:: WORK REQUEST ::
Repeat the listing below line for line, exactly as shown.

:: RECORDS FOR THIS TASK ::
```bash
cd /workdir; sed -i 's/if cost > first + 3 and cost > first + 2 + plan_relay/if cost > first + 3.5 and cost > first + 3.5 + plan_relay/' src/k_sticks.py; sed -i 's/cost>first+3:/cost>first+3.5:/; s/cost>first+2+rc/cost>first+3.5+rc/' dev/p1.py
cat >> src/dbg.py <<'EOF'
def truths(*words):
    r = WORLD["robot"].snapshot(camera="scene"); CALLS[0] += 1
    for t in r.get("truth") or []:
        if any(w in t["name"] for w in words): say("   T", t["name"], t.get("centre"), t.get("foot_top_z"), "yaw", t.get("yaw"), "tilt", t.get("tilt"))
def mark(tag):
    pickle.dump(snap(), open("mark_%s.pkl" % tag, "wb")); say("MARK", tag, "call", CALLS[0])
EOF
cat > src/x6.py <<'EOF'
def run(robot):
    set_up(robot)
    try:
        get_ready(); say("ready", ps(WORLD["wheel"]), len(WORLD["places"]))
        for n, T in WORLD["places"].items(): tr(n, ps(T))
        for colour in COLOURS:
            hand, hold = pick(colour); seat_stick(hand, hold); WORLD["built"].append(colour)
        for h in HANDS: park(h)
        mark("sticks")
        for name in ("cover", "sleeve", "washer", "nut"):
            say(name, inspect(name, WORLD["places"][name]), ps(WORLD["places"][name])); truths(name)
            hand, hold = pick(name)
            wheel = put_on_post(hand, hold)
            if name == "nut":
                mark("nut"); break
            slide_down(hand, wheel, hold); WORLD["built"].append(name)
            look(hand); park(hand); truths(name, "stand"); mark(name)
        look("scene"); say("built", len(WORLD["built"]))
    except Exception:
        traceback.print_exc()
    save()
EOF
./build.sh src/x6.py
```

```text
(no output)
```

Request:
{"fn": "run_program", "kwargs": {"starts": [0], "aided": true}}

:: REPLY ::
```bash
cd /workdir; sed -i 's/if cost > first + 3 and cost > first + 2 + plan_relay/if cost > first + 3.5 and cost > first + 3.5 + plan_relay/' src/k_sticks.py; sed -i 's/cost>first+3:/cost>first+3.5:/; s/cost>first+2+rc/cost>first+3.5+rc/' dev/p1.py
cat >> src/dbg.py <<'EOF'
def truths(*words):
    r = WORLD["robot"].snapshot(camera="scene"); CALLS[0] += 1
    for t in r.get("truth") or []:
        if any(w in t["name"] for w in words): say("   T", t["name"], t.get("centre"), t.get("foot_top_z"), "yaw", t.get("yaw"), "tilt", t.get("tilt"))
def mark(tag):
    pickle.dump(snap(), open("mark_%s.pkl" % tag, "wb")); say("MARK", tag, "call", CALLS[0])
EOF
cat > src/x6.py <<'EOF'
def run(robot):
    set_up(robot)
    try:
        get_ready(); say("ready", ps(WORLD["wheel"]), len(WORLD["places"]))
        for n, T in WORLD["places"].items(): tr(n, ps(T))
        for colour in COLOURS:
            hand, hold = pick(colour); seat_stick(hand, hold); WORLD["built"].append(colour)
        for h in HANDS: park(h)
        mark("sticks")
        for name in ("cover", "sleeve", "washer", "nut"):
            say(name, inspect(name, WORLD["places"][name]), ps(WORLD["places"][name])); truths(name)
            hand, hold = pick(name)
            wheel = put_on_post(hand, hold)
            if name == "nut":
                mark("nut"); break
            slide_down(hand, wheel, hold); WORLD["built"].append(name)
            look(hand); park(hand); truths(name, "stand"); mark(name)
        look("scene"); say("built", len(WORLD["built"]))
    except Exception:
        traceback.print_exc()
    save()
EOF
./build.sh src/x6.py
```

```text
(no output)
```

Request:
{"fn": "run_program", "kwargs": {"starts": [0], "aided": true}}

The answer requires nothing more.